= The Infernal Machine (2024 book) =

2024 book by Steven Johnson

The Infernal Machine: A True Story of Dynamite, Terror, and the Rise of the Modern Detective is a 2024 history book by American popular science author Steven Johnson.

== Overview ==
The book offers a popular history of the interplay between anarchist propaganda of the deed, the invention of dynamite, and the emergence of new policing tactics to counter the anarchist threat in the late 19th and early 20th century, from the 1881 Assassination of Alexander II of Russia to the First Red Scare that ended in 1920. The book particularly focuses on New York City, covering the activities of anarchists such as Alexander Berkman and Emma Goldman, as well as the activities of police officers such as Arthur H. Woods, Joseph Faurot, Joseph Petrosino, Owen Eagan, and Amedeo Polignani. Johnson argues that, although the anarchists killed fewer people than the brutal early 20th century capitalism, the violent anarchist tactics ultimately alienated public opinion and backfired. He argues that the police officers were able to both successfully rehabilitate the image of the New York City Police Department and were successful in implementing new policing, including fingerprinting and wiretapping.

== Critical reception ==
Kirkus Reviews reviewed the book as "smart, accessible, and highly readable," saying that "Johnson makes history part of an ongoing story we all need to consider." Publishers Weekly gave the book a starred review, praising it as "a captivating saga of vehement political passions quelled by cold technocracy." Journalist Clyde Haberman of The New York Times wrote that Johnson "lays out the worlds of the bombers and their pursuers in admirable detail and with sturdy prose graced by an occasional light touch... we are taken skillfully through a stunning procession of horror, much of it barely remembered in the fog of more recent terrorist acts."

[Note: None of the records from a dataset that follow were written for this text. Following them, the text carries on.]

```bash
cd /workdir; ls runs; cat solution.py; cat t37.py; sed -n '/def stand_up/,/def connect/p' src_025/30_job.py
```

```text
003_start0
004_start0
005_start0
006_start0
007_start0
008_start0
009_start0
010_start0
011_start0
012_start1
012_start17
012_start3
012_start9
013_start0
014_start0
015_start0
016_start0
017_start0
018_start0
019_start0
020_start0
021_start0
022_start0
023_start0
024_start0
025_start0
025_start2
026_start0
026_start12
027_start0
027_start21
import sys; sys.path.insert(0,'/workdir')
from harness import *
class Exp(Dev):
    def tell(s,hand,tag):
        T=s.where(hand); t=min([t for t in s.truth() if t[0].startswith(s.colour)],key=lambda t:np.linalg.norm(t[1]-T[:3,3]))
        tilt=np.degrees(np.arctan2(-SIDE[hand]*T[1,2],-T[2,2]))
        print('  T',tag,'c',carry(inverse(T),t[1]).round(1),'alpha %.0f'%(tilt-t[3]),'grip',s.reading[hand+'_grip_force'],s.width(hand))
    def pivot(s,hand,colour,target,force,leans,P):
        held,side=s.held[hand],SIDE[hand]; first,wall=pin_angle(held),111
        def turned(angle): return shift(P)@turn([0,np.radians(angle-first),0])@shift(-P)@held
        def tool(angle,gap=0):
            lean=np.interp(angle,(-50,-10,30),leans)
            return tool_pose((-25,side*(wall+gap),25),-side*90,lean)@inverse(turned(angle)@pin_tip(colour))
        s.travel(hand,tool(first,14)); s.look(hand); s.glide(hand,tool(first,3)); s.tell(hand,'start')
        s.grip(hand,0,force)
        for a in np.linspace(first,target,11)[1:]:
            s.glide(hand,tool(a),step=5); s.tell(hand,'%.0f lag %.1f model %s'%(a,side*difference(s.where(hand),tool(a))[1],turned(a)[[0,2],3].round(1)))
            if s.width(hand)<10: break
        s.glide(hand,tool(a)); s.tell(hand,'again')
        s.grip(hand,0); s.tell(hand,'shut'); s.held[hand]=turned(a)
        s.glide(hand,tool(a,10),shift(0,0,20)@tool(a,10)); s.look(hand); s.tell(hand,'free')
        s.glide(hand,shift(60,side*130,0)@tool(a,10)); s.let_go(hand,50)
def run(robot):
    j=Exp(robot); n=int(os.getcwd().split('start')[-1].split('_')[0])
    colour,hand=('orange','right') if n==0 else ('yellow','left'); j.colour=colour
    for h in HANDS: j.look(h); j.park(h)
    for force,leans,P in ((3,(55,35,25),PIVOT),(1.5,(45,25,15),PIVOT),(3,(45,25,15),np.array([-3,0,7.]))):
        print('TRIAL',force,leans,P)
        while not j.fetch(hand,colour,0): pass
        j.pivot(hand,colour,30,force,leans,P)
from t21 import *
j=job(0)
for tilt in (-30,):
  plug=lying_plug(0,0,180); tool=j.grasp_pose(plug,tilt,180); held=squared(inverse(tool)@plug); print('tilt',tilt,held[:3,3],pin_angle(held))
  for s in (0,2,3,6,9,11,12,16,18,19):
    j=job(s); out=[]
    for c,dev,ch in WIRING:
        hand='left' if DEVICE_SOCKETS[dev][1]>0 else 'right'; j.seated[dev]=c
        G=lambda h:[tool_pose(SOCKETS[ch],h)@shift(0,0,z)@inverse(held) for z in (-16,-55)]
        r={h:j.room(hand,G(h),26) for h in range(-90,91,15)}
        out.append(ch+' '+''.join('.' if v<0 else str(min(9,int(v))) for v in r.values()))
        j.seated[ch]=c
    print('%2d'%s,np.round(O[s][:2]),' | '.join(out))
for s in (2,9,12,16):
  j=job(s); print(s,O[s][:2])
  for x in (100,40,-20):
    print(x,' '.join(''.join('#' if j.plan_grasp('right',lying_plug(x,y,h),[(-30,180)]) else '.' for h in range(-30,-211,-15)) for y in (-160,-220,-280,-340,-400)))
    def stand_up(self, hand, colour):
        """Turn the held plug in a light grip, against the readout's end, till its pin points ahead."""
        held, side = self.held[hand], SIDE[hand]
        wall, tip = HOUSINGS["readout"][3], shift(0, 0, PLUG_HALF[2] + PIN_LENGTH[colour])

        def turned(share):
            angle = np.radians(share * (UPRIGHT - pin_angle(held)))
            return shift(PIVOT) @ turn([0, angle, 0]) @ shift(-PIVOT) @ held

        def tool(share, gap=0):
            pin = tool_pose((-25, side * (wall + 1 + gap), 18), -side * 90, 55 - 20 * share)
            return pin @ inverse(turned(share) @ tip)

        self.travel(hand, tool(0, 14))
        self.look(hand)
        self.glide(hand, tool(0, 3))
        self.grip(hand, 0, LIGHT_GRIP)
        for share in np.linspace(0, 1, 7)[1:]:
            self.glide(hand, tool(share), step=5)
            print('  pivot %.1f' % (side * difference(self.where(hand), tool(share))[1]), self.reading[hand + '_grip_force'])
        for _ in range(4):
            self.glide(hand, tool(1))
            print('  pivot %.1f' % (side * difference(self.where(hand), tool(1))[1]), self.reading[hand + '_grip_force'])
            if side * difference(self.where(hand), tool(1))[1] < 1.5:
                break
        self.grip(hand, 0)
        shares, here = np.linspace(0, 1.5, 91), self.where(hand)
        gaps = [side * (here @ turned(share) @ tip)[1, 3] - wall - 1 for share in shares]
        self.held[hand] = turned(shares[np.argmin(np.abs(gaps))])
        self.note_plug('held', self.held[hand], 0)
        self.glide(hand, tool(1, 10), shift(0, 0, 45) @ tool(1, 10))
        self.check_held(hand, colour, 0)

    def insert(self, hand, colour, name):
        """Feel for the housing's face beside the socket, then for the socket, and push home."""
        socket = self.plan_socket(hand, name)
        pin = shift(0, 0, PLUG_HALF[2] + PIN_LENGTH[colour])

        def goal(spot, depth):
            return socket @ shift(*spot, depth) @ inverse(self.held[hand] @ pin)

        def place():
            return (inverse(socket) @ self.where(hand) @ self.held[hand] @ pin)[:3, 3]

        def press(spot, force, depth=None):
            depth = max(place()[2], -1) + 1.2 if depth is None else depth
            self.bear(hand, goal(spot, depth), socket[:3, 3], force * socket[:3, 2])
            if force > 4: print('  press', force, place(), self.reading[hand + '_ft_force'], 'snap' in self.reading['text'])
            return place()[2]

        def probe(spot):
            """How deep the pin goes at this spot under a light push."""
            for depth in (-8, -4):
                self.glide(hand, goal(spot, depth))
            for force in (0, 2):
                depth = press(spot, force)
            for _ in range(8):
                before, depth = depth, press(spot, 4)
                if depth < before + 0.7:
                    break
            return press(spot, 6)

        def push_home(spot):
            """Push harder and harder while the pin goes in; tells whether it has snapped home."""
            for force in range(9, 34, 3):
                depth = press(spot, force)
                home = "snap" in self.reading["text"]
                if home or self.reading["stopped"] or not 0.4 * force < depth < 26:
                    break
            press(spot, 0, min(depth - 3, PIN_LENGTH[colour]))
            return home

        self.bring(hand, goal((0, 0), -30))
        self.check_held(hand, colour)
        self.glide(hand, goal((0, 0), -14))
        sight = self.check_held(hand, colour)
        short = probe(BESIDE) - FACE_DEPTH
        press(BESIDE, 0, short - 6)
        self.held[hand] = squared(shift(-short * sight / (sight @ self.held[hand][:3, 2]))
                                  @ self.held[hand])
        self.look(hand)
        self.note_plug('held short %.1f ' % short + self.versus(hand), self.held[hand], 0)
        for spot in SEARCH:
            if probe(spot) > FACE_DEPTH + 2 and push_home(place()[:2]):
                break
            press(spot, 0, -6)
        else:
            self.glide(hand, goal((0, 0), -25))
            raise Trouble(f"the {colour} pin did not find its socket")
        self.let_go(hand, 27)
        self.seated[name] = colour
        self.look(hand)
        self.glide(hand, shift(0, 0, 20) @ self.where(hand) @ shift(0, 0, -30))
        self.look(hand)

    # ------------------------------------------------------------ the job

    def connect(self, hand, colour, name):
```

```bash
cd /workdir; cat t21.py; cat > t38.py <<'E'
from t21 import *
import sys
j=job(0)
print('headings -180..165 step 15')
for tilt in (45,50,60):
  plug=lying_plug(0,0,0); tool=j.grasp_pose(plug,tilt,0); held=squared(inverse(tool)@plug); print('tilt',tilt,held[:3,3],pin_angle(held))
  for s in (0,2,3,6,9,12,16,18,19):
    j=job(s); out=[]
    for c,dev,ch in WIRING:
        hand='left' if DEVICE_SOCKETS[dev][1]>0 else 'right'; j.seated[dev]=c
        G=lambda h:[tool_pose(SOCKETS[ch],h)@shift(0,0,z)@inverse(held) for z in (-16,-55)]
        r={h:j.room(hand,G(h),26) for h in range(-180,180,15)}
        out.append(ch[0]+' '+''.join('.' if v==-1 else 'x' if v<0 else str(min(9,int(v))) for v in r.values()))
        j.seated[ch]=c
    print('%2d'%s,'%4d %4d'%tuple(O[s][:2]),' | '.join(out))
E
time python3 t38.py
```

Writing in Foreign Affairs, British historian Lawrence Freedman praised the book as "enthralling."

Journalist Bryan Burrough of The Wall Street Journal gave the book a more mixed review, describing it as the "revved-up, slimmed-down Hollywood-ready version" of the story of early 20th century American anarchism, "complete with jump cuts, cliffhangers and scenes of violence so detailed they feel like slow motion," but criticising the book for its "revolving door of characters" and for being unconvincing in its thesis that anarchism led to the rise of scientific policing.